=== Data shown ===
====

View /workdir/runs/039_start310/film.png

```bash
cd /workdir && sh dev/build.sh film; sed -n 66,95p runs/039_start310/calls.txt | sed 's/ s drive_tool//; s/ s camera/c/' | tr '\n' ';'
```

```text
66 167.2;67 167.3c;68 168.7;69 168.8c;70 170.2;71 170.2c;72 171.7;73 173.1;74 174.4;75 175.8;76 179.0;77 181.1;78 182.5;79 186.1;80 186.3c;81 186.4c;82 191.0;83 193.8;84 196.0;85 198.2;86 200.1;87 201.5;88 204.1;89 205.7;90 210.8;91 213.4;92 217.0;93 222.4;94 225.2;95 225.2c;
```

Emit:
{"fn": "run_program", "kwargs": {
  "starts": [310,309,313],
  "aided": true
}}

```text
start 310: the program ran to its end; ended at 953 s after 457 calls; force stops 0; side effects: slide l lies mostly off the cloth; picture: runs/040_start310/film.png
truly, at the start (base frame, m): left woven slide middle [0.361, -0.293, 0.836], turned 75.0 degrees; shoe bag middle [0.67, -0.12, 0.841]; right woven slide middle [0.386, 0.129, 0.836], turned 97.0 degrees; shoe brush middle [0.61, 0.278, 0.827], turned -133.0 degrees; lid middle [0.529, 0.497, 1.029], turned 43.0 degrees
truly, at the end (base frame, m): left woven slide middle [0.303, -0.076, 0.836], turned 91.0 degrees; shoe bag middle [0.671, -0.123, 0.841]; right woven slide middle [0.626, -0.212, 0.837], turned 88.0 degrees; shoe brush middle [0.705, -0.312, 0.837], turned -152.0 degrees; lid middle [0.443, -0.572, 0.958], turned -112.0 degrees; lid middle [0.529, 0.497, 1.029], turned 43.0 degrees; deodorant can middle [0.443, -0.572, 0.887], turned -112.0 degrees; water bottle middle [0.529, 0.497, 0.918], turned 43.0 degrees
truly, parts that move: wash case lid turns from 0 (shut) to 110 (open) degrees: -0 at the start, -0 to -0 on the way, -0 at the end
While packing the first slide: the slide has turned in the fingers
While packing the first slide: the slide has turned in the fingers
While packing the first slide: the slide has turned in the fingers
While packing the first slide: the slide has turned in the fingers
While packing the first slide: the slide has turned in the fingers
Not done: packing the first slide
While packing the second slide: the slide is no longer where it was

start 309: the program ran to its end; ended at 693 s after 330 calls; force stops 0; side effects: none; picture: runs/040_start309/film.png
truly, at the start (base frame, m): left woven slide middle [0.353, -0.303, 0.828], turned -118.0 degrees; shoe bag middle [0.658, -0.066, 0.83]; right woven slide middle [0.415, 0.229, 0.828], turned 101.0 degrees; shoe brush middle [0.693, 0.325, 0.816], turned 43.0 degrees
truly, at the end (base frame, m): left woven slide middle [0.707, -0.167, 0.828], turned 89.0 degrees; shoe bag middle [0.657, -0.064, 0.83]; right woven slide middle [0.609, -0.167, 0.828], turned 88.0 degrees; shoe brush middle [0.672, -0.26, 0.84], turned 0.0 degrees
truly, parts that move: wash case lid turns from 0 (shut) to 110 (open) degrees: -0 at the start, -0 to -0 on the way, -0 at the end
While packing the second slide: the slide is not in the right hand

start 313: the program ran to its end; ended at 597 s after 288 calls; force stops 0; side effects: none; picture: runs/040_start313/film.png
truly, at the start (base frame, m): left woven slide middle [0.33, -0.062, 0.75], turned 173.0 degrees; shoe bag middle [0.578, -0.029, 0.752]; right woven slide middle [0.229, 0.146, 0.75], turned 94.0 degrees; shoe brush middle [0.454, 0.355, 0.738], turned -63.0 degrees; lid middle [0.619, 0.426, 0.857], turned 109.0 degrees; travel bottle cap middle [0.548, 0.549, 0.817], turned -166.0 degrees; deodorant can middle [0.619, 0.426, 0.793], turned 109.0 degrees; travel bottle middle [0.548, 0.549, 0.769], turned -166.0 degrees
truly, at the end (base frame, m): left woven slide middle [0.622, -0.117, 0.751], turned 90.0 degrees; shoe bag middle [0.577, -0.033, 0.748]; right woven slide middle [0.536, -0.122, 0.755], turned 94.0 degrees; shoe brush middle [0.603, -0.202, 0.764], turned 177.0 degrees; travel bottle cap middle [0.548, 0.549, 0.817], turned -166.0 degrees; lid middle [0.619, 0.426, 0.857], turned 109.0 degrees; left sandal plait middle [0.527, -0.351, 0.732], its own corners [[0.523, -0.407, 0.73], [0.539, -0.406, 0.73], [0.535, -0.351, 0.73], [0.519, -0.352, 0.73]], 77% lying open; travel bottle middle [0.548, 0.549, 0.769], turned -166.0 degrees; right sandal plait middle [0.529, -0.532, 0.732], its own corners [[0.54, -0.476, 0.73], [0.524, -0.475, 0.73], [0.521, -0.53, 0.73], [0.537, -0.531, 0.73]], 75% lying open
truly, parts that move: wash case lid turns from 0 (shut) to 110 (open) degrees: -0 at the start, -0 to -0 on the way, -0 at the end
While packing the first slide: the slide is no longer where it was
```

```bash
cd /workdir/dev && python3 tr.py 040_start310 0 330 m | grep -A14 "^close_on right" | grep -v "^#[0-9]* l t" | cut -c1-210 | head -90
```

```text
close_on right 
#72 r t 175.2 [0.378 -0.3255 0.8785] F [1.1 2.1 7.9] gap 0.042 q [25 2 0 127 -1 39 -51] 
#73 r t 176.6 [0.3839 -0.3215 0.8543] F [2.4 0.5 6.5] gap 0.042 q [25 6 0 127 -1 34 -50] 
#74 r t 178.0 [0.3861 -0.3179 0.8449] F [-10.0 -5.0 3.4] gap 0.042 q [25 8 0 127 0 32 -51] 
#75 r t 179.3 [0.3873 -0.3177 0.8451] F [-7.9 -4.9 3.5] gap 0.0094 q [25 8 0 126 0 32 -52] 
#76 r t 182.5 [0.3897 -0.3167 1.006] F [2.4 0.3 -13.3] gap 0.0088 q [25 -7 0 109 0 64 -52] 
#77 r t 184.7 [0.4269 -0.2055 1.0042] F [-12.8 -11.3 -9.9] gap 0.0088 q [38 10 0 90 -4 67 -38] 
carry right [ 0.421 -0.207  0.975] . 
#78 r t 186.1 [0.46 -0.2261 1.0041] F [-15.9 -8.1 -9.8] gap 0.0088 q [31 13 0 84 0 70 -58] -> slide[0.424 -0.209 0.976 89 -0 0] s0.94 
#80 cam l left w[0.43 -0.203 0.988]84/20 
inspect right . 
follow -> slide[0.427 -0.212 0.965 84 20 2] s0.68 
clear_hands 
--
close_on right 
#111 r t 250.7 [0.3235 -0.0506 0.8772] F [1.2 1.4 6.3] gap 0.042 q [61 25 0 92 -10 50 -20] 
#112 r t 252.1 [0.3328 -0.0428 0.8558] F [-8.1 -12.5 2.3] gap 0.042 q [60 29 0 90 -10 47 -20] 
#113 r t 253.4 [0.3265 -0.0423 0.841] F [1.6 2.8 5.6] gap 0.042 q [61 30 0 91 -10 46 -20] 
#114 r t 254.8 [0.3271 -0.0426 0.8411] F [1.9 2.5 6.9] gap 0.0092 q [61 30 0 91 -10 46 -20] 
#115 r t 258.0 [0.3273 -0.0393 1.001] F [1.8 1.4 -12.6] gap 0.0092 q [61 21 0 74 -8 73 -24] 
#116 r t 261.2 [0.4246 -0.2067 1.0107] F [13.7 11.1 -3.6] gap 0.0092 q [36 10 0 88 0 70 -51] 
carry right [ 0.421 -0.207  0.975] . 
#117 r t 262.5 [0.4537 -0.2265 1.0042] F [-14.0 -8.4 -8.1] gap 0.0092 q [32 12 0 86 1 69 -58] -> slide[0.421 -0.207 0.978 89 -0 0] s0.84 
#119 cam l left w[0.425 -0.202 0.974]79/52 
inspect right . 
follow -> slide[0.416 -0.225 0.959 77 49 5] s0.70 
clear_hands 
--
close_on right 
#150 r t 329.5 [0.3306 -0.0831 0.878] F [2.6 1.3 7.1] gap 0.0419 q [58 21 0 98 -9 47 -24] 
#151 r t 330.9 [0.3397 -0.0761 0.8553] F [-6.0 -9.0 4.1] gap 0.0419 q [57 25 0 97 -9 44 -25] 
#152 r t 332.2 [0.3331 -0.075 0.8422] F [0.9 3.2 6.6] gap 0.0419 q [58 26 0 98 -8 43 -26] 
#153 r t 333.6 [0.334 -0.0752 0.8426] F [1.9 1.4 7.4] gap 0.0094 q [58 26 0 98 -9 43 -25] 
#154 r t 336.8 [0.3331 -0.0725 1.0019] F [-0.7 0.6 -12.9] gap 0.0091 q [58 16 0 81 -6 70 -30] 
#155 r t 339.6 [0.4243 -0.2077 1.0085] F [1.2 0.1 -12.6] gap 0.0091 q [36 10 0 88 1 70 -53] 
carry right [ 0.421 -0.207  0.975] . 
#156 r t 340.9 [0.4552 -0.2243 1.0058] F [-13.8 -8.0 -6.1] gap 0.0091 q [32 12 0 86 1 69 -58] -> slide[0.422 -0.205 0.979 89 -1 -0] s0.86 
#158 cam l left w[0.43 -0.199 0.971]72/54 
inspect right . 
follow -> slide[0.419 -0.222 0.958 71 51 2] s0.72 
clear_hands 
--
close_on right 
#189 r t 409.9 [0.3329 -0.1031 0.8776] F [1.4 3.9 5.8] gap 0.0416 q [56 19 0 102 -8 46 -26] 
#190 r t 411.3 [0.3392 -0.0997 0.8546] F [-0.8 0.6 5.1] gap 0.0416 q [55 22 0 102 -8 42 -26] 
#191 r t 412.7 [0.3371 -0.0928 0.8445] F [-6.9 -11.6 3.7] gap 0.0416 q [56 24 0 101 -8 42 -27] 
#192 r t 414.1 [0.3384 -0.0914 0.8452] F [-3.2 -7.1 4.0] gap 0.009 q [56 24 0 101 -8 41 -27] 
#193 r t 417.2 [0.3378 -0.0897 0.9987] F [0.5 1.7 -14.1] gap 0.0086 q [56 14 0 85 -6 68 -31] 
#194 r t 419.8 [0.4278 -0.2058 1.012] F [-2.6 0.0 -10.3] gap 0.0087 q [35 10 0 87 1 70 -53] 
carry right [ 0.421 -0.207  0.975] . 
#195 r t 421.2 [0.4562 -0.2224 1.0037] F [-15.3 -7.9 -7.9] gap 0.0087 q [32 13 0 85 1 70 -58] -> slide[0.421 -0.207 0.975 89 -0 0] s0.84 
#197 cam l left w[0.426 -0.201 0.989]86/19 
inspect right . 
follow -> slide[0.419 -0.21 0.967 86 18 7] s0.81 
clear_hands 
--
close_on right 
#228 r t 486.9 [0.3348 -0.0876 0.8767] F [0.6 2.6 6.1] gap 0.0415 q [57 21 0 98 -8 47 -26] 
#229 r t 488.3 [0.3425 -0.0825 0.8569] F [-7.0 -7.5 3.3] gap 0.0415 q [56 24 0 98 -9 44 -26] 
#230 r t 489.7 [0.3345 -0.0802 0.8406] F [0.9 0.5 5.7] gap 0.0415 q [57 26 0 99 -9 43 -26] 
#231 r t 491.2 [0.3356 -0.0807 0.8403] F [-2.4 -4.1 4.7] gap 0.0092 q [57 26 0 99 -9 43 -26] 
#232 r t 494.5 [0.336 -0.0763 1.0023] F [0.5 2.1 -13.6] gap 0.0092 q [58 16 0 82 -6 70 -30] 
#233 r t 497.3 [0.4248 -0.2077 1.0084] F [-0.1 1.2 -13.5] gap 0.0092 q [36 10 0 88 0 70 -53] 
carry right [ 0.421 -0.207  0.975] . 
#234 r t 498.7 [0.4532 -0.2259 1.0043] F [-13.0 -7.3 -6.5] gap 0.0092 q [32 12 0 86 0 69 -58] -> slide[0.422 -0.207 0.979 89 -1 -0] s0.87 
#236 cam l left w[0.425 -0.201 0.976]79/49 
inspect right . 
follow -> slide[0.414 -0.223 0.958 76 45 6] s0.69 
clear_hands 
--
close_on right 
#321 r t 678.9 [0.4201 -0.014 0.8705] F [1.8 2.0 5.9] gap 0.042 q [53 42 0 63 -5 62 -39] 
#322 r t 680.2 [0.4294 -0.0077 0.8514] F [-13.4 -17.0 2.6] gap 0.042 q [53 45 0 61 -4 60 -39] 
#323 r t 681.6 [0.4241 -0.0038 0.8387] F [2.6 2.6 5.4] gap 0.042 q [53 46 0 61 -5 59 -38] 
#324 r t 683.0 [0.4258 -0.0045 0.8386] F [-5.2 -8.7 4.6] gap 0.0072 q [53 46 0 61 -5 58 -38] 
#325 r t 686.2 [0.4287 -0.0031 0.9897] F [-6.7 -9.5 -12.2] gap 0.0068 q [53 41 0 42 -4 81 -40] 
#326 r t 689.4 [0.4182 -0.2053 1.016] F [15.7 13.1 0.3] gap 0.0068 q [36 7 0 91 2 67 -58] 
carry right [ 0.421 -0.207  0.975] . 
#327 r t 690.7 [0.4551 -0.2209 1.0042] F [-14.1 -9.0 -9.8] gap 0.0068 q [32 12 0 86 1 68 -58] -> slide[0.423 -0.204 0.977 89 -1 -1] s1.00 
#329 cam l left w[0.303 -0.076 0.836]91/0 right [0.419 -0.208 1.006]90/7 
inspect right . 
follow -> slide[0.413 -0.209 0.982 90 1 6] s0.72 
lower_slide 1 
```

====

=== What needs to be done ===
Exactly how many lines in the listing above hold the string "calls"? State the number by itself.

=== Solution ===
4